Transit, curated by Lina Vincent

Transit, curated by Lina Vincent

TRANSIT: Where do we go from here?

Curated by Lina Vincent

Date: 7th - 17th Oct., 2021 

The social history of planet Earth, and the rise and fall of civilisations is perhaps more deeply related to the act of transit than we might generally assume. Migration, both voluntary and forced, has defined the occupation and/or abandonment of continents and nations, shaping cultures and producing localised and mixed lineages. As a race, human beings leave residues of their interaction with the land, marking it with different aspects of ownership and control – whether they remain in one place, or shift several times during a lifetime. Human are profoundly bound by notions of belonging and ancestry, proving their ties to place through written and oral histories, through various sorts of documentation, and material attributes. A part of this lies in the built world – the villages, towns and cities; conglomerations of structures in every shape and size, to accommodate the vastly growing populations. The legacy of material culture in every part of the world, left behind by previous generations, stands as silent witness to past times, even as the ugly side of urban excess overshadows and consumes it all. This human-made urban detritus has been inching its way into the natural world, producing irreversible conflict and destruction.

Contemporary times have made mobility – of goods and persons – a mundane and taken-for-granted aspect of life, and until the current period of forced isolation, the vast cumulative carbon footprint generated by society and industry was fast reaching a dangerous point of no return. The complexity and precarity of our situation was brought home by the swift change in atmospheric conditions, the sudden clearing of skies with the reduction of pollution, the singing of birds and the free behaviour of animals, who strayed into city streets that were deserted of human presence. This pause in the regular functioning of the globe, however is short-lived; soon the workings of the Anthropocene will resume with renewed fervour, throwing existence headlong into the unknown future. In a cycle of consumption and neglect, the earth has been intrinsically altered, and all but squeezed out of its natural abundance; and as the current climate crises demonstrates – we don’t have much time.

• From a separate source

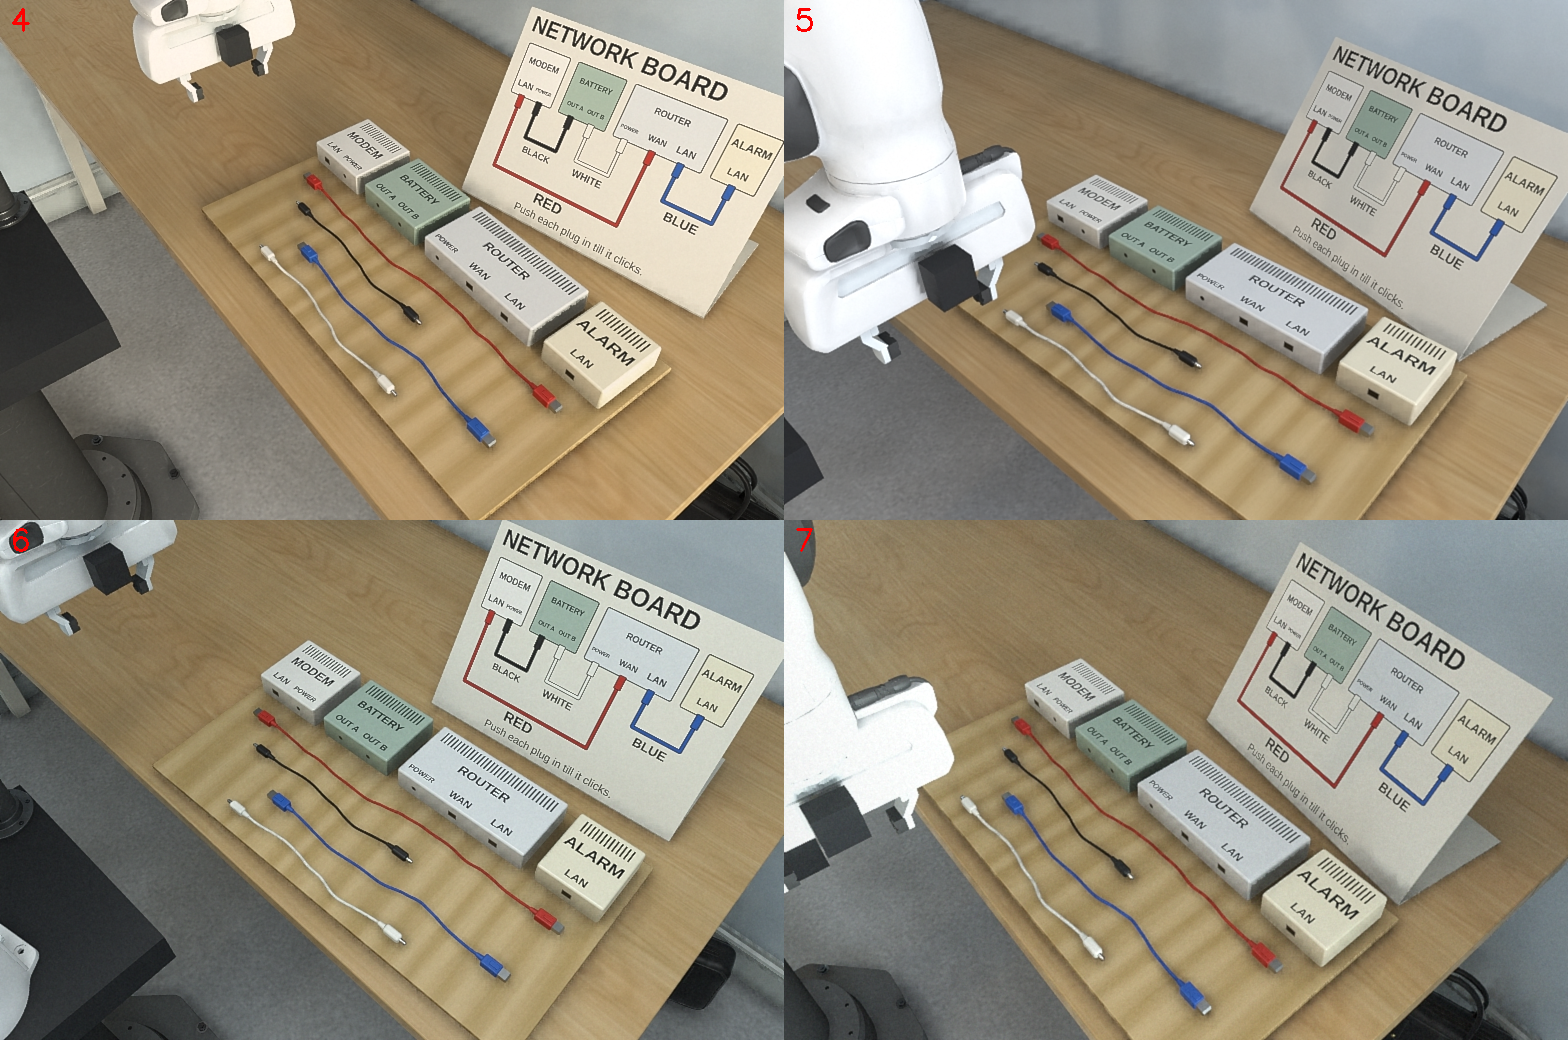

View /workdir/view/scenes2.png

The artists in the exhibition address the varied meanings and contexts of the notion of Transit – there are personal memories and visceral connections to land and home; metaphorical narratives of escape, loss and acceptance…as well as commentaries on the incapacity of our burgeoning cities and towns to contain anymore; the inability of the earth to sustain her natural rhythms under constant pressure. Some works draw attention to the undying beauty of natural elements and their resilience, but also the fragility of existence itself - not only for humans but all species. Artists, like everyone else, but perhaps with a recourse to art as a means of dialogue and catharsis - navigate the many questions and concerns personally and collectively.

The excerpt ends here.